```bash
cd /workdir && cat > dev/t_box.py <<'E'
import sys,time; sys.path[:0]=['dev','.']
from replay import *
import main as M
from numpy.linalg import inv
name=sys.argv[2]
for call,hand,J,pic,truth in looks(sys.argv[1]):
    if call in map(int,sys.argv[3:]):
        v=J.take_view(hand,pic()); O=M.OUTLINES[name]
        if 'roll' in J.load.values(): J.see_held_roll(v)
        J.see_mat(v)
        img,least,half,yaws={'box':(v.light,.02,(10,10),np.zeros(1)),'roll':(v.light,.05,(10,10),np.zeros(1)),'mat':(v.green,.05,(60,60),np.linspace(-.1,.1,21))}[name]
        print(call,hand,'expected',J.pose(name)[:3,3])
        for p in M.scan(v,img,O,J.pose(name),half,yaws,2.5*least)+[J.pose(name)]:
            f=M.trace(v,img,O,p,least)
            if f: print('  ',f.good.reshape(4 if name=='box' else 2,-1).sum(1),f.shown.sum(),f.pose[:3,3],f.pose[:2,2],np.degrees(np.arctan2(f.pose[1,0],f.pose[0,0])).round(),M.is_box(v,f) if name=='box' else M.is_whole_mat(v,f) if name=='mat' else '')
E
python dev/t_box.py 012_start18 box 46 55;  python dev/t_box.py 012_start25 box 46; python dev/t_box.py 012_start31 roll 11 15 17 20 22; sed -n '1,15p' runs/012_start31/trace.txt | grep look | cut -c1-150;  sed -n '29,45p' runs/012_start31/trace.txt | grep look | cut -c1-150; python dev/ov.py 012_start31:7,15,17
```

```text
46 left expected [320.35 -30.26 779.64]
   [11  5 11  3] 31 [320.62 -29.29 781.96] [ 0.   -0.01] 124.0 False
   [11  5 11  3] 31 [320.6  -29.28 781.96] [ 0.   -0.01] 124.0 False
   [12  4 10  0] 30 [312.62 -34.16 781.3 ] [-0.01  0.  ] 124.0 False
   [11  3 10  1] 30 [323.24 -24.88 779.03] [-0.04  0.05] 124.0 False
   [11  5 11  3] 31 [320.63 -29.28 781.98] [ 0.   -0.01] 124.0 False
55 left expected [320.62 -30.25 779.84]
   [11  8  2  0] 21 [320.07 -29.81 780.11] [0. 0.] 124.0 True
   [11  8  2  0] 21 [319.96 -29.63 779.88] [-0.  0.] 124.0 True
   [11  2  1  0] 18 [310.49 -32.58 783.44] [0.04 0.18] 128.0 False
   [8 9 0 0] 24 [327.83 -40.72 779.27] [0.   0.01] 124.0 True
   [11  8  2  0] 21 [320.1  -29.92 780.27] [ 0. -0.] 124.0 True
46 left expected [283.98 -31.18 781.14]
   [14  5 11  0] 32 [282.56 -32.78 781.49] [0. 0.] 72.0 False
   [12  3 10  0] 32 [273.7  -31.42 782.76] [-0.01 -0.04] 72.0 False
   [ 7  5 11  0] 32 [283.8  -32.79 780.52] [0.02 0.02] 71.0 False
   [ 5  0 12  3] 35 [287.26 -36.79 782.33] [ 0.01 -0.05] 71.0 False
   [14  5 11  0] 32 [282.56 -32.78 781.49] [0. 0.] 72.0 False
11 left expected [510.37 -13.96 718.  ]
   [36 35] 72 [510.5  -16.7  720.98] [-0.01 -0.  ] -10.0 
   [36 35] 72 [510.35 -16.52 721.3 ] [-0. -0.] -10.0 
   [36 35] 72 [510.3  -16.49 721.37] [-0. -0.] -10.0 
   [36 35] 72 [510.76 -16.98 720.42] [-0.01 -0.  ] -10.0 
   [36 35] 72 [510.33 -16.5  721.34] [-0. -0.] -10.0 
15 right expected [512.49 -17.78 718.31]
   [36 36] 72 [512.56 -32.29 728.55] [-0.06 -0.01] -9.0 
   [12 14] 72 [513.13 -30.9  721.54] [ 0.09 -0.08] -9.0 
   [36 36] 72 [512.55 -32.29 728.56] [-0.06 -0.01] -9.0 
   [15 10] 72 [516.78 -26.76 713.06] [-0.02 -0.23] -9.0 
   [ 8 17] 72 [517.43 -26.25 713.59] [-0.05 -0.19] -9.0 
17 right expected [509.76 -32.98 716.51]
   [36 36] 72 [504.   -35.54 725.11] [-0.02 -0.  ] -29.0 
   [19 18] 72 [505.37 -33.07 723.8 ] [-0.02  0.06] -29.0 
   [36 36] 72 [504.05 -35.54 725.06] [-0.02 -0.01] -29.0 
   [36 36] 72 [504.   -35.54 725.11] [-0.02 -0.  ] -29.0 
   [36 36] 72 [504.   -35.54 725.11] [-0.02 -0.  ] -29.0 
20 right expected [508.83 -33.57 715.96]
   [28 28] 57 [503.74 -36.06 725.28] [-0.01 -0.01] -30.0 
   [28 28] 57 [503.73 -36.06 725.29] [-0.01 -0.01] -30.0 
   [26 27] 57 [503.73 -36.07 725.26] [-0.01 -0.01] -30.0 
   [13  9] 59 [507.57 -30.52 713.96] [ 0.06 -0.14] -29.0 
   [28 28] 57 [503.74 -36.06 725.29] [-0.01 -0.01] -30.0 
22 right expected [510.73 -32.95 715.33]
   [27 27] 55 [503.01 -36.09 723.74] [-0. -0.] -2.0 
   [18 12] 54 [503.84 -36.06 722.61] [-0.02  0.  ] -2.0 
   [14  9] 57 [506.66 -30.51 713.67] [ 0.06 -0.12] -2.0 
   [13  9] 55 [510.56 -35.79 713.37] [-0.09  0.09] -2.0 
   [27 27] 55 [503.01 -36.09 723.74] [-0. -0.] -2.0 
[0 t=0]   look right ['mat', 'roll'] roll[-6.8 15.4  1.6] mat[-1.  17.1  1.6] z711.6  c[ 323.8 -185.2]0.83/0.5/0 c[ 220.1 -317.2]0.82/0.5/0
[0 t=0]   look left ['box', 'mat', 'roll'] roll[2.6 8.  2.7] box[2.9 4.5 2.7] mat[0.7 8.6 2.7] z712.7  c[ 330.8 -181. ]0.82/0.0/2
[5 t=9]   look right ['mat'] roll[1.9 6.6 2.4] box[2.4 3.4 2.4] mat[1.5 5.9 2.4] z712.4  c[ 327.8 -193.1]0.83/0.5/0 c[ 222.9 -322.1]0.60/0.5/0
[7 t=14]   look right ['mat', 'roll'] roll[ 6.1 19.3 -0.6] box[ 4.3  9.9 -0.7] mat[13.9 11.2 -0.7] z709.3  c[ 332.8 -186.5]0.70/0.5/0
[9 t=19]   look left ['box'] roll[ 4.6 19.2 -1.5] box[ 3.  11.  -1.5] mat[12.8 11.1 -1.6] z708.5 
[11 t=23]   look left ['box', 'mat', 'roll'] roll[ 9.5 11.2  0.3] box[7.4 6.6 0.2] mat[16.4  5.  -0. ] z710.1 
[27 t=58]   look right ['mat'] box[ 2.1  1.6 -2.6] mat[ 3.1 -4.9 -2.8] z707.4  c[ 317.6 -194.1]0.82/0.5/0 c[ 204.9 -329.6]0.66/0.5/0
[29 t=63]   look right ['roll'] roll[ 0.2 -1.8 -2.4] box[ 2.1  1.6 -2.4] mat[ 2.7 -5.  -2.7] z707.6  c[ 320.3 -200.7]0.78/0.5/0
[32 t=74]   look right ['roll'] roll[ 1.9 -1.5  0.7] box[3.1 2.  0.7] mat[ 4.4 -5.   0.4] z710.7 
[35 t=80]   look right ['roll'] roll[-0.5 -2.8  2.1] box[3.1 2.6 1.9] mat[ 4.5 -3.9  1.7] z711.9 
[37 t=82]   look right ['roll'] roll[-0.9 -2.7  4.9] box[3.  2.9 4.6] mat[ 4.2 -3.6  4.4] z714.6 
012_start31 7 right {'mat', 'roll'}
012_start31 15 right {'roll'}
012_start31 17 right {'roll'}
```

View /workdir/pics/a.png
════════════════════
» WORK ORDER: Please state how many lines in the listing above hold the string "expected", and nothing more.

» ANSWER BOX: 9